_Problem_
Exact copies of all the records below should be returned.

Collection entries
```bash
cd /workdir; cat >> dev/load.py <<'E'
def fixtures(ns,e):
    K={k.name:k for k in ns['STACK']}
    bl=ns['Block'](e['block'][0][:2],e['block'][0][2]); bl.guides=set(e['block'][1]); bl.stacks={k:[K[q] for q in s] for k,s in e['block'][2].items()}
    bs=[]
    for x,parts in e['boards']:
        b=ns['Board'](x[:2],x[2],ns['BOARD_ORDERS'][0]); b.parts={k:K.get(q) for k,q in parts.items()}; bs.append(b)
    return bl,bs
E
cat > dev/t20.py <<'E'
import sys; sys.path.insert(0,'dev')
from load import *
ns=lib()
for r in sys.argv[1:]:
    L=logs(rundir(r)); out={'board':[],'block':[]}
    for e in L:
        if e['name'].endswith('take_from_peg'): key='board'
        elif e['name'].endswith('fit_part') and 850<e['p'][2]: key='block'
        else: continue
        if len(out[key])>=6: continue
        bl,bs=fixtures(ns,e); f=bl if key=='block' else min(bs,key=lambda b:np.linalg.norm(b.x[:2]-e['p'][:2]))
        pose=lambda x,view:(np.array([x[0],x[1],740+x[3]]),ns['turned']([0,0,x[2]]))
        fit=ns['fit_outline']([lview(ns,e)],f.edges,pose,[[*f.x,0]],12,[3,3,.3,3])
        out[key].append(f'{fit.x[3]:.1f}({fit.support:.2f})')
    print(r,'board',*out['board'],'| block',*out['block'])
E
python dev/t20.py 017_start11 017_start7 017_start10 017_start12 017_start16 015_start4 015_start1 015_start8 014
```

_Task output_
```bash
cd /workdir; cat >> dev/load.py <<'E'
def fixtures(ns,e):
    K={k.name:k for k in ns['STACK']}
    bl=ns['Block'](e['block'][0][:2],e['block'][0][2]); bl.guides=set(e['block'][1]); bl.stacks={k:[K[q] for q in s] for k,s in e['block'][2].items()}
    bs=[]
    for x,parts in e['boards']:
        b=ns['Board'](x[:2],x[2],ns['BOARD_ORDERS'][0]); b.parts={k:K.get(q) for k,q in parts.items()}; bs.append(b)
    return bl,bs
E
cat > dev/t20.py <<'E'
import sys; sys.path.insert(0,'dev')
from load import *
ns=lib()
for r in sys.argv[1:]:
    L=logs(rundir(r)); out={'board':[],'block':[]}
    for e in L:
        if e['name'].endswith('take_from_peg'): key='board'
        elif e['name'].endswith('fit_part') and 850<e['p'][2]: key='block'
        else: continue
        if len(out[key])>=6: continue
        bl,bs=fixtures(ns,e); f=bl if key=='block' else min(bs,key=lambda b:np.linalg.norm(b.x[:2]-e['p'][:2]))
        pose=lambda x,view:(np.array([x[0],x[1],740+x[3]]),ns['turned']([0,0,x[2]]))
        fit=ns['fit_outline']([lview(ns,e)],f.edges,pose,[[*f.x,0]],12,[3,3,.3,3])
        out[key].append(f'{fit.x[3]:.1f}({fit.support:.2f})')
    print(r,'board',*out['board'],'| block',*out['block'])
E
python dev/t20.py 017_start11 017_start7 017_start10 017_start12 017_start16 015_start4 015_start1 015_start8 014
```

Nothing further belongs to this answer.